We had never heard of another college in Lawrence – Haskell Indian Nations University. It is a four year college that serves 1000 students per semester representing 140 tribal nations. It was founded in 1884 by the U.S. government as one of 5 Indian Boarding School designed to obliterate their Indian culture. The United States Indian Industrial Training School was year-round; children were not allowed to speak their native languages or sing native songs. When children arrived at the Training School their native clothing was taken away and traded for ‘English clothes’ and their braids were cut off. There are accounts of physical and emotional abuse on the children, especially in the earlier years of operation.

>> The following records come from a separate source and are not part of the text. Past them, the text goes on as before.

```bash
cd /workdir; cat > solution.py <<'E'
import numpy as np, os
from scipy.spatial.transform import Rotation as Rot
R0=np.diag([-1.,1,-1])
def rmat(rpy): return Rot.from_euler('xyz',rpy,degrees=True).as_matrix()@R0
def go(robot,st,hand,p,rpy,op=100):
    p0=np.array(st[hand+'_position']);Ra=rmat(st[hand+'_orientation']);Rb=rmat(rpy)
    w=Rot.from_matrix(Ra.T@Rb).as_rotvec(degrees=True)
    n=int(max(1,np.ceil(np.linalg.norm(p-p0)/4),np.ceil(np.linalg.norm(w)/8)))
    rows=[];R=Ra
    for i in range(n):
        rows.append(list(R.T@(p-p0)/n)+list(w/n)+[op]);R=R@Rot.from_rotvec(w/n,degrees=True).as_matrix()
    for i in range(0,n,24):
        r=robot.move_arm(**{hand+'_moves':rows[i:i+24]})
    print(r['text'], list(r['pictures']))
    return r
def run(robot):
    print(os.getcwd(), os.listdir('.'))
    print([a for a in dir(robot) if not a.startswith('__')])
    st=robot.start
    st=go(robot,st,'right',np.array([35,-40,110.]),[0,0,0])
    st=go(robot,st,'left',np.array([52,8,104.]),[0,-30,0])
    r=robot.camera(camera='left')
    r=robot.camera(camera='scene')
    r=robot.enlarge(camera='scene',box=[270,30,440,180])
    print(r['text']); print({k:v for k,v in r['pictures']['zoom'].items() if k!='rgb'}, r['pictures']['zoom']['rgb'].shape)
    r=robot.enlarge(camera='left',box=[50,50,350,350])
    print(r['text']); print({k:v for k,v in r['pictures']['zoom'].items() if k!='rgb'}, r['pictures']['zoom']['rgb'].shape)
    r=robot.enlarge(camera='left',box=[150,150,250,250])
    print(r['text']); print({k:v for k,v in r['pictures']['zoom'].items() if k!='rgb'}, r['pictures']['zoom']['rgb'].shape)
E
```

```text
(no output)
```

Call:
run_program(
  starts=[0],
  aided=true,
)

Haskell Indian Nations Cultural Center

According to the Haskell Indian Nations University Cultural Center website: “The museum celebrates the strength and resiliency of the students and their contribution to what today has grown to become Haskell Indian Nations University. Punctuating the re-emergence of Indigenous expression, Haskell strives to incorporate the elements of Tribal pride and self-determination into its academics and University spirit. Absorbed into the past was an institution founded to kill the Indian and save the child; instead Haskell has victoriously emerged as an opportunity for students to become the change they want to see in Indian Country. Fundamentally through the continued efforts of Haskell students and Alumni the legacy of Haskell continues to live and thrive.”

A display at the Lawrence
Carnegie Library Building

The last interesting thing we learned about Lawrence is that the poet Langston Hughes grew up there. It is sad that a town created by abolitionists had Jim Cow segregation 60 years later.